Need some help with computer stuff

Ethereal Dragon

Well-Known Member
Aug 28, 2015
2,004
560
Not anything bad really. I've managed to save up some cash in order to upgrade my PC's graphics card which is majorly outdated (hell you try running the most recent games on the market with a AMD HD 6770 1g and see how well your PC runs the game.) Due to how ancient this gfx card is some of the games I have on my PC won't play due to them being made on the unity engine and well with unity 5.3 and AMD cards that's a very, very bad mix in that the game's crash 99% of the time. I'm going to post my current spec for my PC and hopefully cross my fingers here and see if anyone here is tech savvy enough to help. I honestly don't know if when I upgrade my gfx card that I'll need a new PSU so bear with me.


Motherboard: Z87X-UD4H


PSU: Corsair TX650M 650W


CPU: Intel Core i5-4670K


Ram: G.SKILL TridentX Series 8GB (I got all the Ram slots on the MOBO full.)


CPU Cooling Unit/heatsink: ZALMAN CNPS9900MAX-B 135mm


Tower: SilverStone RAVEN RV02B-EW (for those interested to know what kind of tower I have.)

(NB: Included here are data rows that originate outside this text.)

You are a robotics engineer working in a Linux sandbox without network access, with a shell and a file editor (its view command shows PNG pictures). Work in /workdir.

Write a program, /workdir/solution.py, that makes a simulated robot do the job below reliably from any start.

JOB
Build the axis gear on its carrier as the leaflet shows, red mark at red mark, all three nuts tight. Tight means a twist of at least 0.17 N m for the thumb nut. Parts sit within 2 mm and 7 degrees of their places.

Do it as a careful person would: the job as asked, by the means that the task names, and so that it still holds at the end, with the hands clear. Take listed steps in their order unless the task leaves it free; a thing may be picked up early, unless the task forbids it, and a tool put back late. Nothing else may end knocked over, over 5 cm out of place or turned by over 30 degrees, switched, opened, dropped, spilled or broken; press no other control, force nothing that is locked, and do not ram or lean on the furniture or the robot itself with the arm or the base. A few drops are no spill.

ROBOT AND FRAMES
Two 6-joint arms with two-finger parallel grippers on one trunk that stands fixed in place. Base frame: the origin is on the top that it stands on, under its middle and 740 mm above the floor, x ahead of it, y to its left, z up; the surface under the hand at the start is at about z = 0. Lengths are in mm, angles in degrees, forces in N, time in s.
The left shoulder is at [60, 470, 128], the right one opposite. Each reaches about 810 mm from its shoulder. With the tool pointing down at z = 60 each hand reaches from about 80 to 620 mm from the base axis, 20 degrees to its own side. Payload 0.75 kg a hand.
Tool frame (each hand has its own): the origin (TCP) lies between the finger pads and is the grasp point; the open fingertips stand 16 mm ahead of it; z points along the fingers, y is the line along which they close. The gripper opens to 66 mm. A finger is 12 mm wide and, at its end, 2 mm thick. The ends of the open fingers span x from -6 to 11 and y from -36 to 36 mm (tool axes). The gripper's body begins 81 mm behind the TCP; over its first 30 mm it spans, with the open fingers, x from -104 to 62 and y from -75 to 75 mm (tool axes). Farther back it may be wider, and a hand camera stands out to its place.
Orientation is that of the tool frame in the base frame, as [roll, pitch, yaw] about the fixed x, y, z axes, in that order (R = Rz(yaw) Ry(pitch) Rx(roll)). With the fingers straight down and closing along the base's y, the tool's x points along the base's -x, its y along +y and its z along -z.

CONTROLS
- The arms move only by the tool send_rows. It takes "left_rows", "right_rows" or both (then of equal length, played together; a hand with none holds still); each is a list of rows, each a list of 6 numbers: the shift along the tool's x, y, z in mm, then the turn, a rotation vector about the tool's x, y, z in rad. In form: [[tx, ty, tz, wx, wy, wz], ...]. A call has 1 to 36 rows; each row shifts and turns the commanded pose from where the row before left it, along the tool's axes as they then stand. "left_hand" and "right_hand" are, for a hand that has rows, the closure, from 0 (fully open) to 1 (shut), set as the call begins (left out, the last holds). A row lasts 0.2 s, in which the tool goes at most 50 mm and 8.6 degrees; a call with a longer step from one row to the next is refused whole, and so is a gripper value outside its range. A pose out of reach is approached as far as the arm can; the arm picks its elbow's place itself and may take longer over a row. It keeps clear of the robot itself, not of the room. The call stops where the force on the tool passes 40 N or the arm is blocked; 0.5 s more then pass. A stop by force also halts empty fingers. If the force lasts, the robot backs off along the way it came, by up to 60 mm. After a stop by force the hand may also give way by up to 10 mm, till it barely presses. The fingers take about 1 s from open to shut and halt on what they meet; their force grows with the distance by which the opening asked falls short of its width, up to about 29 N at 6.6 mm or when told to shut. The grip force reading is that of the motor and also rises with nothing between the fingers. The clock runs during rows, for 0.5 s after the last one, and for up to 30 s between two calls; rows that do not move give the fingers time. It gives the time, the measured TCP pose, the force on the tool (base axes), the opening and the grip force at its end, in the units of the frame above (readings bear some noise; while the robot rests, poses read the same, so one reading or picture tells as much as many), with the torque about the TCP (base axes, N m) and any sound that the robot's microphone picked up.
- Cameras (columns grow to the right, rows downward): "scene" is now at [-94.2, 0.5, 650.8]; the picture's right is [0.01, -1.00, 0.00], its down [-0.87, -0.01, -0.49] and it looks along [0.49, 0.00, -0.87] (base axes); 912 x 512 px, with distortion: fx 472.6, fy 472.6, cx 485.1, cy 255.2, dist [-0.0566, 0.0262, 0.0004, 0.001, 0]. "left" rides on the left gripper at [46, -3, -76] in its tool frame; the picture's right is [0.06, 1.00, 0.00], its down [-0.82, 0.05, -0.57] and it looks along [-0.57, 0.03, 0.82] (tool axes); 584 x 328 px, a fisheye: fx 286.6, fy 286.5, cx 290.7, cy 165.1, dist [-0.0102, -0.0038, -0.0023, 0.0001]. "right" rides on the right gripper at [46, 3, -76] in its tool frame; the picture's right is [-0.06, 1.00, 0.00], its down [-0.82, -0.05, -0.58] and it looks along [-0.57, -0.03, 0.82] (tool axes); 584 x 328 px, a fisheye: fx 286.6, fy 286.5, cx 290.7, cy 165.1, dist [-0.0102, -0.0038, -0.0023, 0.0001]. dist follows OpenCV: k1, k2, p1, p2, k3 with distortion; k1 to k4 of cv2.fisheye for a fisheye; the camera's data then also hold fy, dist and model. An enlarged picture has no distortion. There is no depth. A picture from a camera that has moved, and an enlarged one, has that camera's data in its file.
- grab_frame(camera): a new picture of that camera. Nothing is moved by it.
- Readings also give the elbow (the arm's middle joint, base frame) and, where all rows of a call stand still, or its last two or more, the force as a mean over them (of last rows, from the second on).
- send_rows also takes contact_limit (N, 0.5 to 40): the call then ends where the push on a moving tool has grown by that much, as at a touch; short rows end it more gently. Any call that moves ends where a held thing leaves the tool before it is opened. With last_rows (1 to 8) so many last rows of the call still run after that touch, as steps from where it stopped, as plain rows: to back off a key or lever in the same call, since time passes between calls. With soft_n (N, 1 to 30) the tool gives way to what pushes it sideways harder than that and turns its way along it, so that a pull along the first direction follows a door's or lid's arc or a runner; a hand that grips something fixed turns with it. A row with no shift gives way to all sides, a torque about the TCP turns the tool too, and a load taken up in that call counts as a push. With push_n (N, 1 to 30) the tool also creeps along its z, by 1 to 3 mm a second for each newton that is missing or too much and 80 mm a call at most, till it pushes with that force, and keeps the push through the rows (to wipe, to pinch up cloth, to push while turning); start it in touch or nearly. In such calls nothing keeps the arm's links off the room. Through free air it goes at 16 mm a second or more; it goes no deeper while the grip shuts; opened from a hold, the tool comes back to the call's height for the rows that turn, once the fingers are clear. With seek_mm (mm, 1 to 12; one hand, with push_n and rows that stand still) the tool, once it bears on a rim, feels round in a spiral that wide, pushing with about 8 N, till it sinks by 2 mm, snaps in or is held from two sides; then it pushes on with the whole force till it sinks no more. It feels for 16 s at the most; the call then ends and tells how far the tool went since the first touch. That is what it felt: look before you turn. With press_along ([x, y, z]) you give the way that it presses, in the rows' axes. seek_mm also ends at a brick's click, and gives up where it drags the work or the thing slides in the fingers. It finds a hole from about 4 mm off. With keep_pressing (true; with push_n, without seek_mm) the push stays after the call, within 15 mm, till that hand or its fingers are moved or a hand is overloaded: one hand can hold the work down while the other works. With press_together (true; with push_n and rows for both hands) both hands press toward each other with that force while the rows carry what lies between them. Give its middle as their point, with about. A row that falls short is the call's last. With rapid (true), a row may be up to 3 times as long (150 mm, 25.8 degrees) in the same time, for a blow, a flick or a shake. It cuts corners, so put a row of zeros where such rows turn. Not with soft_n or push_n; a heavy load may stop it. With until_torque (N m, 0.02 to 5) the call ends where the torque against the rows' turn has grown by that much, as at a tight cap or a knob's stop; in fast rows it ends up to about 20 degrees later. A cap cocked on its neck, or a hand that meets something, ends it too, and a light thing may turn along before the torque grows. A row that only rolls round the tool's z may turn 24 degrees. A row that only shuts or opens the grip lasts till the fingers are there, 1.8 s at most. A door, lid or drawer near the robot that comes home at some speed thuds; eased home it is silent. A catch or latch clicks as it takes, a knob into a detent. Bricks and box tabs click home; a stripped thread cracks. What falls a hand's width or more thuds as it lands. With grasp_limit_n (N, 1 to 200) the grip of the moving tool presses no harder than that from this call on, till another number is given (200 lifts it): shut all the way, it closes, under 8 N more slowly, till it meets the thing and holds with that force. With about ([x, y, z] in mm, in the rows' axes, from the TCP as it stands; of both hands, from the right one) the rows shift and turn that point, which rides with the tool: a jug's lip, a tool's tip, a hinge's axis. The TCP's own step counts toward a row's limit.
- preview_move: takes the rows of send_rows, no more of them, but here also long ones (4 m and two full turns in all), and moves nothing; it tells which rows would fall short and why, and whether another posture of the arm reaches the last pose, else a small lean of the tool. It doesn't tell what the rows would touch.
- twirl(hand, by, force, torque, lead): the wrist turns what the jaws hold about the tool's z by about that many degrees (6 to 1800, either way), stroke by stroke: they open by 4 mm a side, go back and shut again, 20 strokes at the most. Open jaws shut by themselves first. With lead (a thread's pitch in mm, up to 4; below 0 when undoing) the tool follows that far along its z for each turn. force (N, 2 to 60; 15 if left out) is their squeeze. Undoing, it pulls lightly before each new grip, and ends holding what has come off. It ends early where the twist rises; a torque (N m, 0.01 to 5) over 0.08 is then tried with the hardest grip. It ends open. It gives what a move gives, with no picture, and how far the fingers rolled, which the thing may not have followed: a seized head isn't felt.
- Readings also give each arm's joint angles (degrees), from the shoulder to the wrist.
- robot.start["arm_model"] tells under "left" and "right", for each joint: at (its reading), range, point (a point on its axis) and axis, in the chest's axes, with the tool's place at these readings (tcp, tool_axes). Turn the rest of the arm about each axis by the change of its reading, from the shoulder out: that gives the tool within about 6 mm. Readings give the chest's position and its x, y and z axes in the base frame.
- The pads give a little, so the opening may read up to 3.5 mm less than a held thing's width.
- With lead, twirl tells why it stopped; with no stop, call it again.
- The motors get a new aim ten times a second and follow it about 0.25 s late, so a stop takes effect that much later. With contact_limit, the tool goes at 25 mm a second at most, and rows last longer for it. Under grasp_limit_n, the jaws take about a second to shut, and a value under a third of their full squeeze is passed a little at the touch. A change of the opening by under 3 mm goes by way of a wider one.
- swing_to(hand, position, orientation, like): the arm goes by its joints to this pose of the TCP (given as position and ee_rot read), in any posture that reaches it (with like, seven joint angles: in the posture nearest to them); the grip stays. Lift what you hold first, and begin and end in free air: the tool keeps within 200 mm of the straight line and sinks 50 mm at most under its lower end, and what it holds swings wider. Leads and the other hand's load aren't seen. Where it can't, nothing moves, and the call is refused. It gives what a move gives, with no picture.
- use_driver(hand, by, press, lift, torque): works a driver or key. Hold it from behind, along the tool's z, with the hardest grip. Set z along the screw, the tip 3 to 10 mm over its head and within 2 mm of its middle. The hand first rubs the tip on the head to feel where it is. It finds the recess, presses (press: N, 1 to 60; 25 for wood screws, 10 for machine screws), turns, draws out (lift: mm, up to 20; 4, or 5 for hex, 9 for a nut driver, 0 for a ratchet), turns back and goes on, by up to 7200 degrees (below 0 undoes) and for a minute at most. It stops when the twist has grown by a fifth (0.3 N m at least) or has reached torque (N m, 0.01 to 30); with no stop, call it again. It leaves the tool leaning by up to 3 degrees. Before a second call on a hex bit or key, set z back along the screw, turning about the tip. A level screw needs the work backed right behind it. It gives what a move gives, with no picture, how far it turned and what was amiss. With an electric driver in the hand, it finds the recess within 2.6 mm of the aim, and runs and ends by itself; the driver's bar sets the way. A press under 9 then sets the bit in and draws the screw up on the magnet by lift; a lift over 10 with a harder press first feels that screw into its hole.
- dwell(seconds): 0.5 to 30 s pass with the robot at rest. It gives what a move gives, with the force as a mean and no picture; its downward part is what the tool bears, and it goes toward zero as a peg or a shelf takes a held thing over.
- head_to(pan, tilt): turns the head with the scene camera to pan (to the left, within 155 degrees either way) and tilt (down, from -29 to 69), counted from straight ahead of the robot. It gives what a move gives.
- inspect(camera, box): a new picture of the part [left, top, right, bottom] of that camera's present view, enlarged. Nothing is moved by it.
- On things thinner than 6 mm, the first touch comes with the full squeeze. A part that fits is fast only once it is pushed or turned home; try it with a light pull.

That the basics, I left out the HD and I get the feeling one of you is going to suggest I get a SSD which I plan on at some point but my main focus atm is updating the graphics on my rig and getting any other support that will come with the card to make sure it runs and not makes my Rig melt down. Any help would be appreciated.


Edit: Do note that I wanna limit myself to at least 200-500 $ range.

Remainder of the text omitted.